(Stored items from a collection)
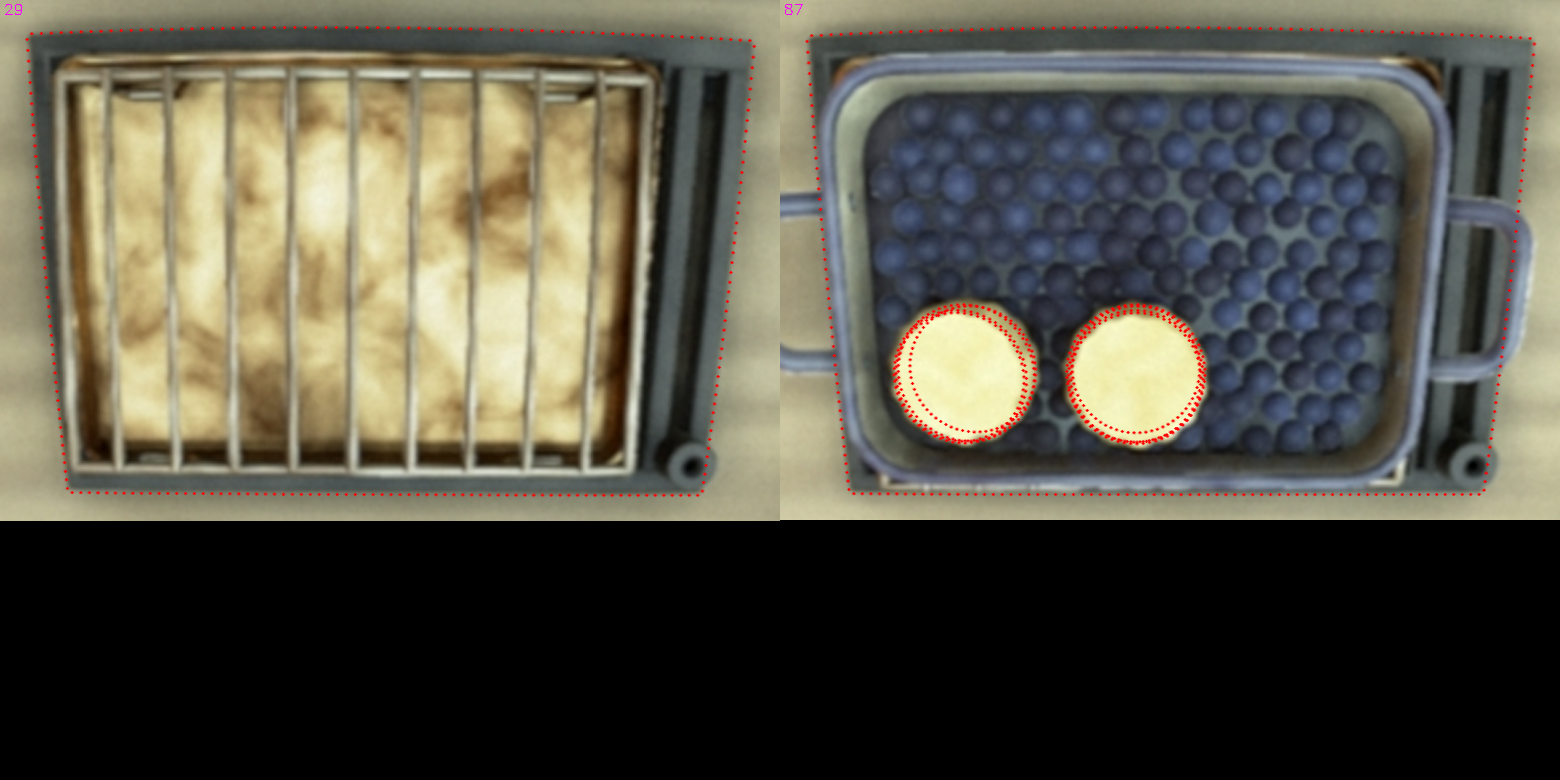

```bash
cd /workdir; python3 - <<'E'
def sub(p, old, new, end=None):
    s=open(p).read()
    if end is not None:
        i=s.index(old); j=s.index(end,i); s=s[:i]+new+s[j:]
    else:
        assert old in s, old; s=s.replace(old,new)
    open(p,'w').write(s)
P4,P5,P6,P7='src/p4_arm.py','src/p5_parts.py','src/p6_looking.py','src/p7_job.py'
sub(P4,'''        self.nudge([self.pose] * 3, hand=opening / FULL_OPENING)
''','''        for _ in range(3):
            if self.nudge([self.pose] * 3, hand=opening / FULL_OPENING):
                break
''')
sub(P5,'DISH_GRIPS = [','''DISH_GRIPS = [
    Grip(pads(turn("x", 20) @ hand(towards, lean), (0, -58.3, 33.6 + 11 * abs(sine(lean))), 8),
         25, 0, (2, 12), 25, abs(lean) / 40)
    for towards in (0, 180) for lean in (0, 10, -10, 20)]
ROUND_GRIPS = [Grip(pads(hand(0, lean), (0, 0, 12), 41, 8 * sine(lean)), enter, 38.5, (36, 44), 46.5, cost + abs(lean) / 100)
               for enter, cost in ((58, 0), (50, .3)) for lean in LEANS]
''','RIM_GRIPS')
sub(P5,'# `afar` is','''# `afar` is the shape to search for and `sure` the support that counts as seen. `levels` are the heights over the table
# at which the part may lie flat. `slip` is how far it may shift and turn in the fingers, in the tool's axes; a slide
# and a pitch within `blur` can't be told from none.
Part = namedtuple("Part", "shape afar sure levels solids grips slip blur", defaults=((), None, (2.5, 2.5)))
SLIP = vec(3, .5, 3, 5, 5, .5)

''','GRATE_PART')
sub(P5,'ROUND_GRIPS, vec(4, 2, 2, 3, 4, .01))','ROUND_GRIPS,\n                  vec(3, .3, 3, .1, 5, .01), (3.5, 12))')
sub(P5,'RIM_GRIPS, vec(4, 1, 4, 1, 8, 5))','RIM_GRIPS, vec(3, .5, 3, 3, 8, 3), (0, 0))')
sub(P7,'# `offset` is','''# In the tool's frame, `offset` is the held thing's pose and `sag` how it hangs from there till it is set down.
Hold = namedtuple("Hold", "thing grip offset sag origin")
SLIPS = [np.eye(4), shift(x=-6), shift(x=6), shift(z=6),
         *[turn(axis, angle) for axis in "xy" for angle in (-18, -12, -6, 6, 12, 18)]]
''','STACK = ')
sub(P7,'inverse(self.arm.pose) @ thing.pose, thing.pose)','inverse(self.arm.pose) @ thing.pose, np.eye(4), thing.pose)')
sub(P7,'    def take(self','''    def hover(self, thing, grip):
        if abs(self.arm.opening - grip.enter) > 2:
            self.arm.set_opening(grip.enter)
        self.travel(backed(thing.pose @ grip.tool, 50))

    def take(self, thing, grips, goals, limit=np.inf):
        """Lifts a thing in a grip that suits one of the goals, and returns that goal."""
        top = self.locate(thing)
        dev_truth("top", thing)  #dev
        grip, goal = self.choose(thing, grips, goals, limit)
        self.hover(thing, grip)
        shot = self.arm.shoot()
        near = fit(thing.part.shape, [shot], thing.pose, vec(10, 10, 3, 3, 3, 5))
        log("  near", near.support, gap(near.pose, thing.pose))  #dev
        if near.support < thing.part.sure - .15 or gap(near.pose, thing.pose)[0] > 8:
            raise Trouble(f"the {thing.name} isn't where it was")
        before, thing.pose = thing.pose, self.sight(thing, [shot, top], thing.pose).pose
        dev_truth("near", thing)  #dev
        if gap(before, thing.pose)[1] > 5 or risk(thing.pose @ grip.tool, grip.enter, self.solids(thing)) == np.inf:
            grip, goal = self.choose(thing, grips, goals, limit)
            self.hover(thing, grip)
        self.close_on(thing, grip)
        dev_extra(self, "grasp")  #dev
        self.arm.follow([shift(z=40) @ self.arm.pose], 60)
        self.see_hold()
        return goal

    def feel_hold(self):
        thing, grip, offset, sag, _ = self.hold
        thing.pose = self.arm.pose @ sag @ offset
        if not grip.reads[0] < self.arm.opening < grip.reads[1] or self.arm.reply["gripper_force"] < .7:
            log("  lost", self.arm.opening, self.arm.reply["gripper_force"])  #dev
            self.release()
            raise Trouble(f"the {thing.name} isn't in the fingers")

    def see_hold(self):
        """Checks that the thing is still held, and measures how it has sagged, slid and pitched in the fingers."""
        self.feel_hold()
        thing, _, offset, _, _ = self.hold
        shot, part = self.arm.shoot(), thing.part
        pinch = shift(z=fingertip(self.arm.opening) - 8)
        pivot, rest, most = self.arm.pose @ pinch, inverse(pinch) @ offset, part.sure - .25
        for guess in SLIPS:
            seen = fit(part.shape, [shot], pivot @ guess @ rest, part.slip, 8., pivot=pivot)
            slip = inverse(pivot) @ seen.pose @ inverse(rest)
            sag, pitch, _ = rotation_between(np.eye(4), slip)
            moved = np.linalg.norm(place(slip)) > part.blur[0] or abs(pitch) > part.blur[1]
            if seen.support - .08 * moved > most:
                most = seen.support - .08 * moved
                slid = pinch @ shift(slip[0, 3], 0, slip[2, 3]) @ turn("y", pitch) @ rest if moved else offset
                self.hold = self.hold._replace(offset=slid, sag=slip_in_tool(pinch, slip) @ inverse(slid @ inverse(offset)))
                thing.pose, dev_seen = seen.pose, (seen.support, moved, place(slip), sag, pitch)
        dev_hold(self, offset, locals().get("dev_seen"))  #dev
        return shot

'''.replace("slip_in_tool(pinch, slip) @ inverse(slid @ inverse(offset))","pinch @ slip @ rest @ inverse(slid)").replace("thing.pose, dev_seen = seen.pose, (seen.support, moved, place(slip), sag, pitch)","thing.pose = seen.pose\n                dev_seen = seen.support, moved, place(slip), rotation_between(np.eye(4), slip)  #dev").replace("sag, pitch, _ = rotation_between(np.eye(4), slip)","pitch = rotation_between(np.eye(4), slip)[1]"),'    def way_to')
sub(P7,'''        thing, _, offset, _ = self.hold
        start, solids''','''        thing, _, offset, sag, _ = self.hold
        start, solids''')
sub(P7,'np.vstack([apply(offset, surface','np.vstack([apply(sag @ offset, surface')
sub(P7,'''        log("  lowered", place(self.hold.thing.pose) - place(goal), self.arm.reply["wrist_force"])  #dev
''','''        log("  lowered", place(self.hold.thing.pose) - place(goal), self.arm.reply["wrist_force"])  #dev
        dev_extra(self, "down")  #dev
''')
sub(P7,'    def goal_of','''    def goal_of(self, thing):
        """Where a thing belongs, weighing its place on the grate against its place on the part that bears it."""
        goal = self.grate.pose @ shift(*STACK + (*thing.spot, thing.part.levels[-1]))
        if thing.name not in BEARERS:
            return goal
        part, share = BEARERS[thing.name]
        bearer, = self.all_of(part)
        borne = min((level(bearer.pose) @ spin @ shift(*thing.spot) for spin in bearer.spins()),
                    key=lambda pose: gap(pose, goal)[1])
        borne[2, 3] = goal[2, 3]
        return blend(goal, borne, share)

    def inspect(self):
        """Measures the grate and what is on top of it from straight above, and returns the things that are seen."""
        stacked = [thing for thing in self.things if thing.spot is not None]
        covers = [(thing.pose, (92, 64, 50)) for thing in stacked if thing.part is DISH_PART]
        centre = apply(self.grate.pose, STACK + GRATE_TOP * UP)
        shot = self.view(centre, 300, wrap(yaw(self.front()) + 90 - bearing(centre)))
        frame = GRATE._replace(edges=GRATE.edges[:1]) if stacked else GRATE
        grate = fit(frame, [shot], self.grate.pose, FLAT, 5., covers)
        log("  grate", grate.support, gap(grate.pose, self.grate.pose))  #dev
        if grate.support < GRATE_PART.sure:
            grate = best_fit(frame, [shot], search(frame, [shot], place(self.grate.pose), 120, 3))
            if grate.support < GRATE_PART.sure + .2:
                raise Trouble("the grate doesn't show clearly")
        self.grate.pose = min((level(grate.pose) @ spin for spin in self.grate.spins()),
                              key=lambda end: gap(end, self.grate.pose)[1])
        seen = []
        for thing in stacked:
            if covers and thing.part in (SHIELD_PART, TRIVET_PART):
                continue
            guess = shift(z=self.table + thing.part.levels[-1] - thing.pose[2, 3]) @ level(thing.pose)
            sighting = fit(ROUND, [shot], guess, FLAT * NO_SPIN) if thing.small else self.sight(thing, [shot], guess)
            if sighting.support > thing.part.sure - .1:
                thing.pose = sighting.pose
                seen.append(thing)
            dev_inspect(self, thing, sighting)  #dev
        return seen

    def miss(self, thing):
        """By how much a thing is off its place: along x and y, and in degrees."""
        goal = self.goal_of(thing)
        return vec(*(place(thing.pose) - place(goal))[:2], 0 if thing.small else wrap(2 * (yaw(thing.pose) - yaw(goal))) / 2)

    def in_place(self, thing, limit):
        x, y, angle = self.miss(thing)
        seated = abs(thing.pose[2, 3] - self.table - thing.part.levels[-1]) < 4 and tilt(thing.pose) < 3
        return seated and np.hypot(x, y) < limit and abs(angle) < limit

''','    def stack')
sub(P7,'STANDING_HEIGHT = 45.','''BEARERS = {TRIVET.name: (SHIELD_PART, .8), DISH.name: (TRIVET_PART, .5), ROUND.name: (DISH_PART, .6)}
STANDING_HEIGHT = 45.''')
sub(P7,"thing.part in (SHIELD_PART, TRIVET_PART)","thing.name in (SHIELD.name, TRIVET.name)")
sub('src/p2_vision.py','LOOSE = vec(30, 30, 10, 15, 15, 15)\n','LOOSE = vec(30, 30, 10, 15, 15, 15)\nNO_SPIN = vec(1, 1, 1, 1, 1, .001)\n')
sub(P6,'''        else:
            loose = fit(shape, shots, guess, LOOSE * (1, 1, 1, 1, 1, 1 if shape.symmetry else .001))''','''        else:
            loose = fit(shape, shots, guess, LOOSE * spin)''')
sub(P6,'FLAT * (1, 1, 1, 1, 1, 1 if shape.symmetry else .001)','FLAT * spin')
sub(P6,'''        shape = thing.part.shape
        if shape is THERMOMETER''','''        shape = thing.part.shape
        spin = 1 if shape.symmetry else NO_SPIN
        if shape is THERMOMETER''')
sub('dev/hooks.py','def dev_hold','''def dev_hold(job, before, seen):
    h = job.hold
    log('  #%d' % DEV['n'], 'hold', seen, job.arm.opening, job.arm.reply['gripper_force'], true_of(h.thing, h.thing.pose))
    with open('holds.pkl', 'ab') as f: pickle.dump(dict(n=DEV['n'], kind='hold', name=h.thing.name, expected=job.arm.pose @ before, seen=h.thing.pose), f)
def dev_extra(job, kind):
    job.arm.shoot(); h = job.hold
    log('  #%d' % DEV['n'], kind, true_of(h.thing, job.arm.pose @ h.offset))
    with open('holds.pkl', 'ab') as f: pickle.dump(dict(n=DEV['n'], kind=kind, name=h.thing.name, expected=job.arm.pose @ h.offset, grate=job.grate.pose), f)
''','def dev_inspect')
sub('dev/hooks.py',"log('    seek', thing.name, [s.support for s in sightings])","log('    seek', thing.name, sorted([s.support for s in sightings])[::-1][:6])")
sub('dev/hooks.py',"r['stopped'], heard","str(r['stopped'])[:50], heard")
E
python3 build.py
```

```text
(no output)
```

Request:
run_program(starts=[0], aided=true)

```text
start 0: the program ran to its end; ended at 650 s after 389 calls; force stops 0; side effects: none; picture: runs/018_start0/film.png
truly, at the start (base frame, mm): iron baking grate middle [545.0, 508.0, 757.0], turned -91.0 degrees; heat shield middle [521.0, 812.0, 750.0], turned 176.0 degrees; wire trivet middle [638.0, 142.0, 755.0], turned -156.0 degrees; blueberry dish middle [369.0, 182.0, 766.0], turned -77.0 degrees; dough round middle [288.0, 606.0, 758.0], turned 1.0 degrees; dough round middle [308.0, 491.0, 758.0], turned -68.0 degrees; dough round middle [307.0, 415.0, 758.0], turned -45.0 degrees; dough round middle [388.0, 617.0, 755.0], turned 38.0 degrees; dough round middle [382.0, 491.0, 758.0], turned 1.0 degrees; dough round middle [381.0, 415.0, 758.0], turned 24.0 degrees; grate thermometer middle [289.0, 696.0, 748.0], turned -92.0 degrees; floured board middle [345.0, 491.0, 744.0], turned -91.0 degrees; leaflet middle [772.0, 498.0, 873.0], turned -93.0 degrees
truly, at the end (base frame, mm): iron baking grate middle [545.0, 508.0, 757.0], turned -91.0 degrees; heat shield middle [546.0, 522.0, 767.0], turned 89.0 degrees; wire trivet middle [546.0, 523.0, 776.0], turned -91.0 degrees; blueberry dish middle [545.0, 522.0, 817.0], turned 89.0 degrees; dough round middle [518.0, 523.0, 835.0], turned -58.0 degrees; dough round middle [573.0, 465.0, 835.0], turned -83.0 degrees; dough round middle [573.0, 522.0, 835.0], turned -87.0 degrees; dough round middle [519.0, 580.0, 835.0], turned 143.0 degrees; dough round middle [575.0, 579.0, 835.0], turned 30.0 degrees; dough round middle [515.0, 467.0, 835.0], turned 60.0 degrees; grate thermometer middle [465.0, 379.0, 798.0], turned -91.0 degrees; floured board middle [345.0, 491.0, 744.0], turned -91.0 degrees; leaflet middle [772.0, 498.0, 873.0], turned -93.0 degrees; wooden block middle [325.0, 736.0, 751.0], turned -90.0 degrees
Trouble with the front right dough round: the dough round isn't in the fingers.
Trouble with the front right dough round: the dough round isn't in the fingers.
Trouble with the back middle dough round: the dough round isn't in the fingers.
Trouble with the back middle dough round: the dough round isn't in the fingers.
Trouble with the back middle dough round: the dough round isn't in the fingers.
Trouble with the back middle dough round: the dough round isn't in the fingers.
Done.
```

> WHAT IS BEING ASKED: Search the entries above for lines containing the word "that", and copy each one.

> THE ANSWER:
sub(P5,'# `afar` is','''# `afar` is the shape to search for and `sure` the support that counts as seen. `levels` are the heights over the table
        """Lifts a thing in a grip that suits one of the goals, and returns that goal."""
        """Checks that the thing is still held, and measures how it has sagged, slid and pitched in the fingers."""
        """Where a thing belongs, weighing its place on the grate against its place on the part that bears it."""
        """Measures the grate and what is on top of it from straight above, and returns the things that are seen."""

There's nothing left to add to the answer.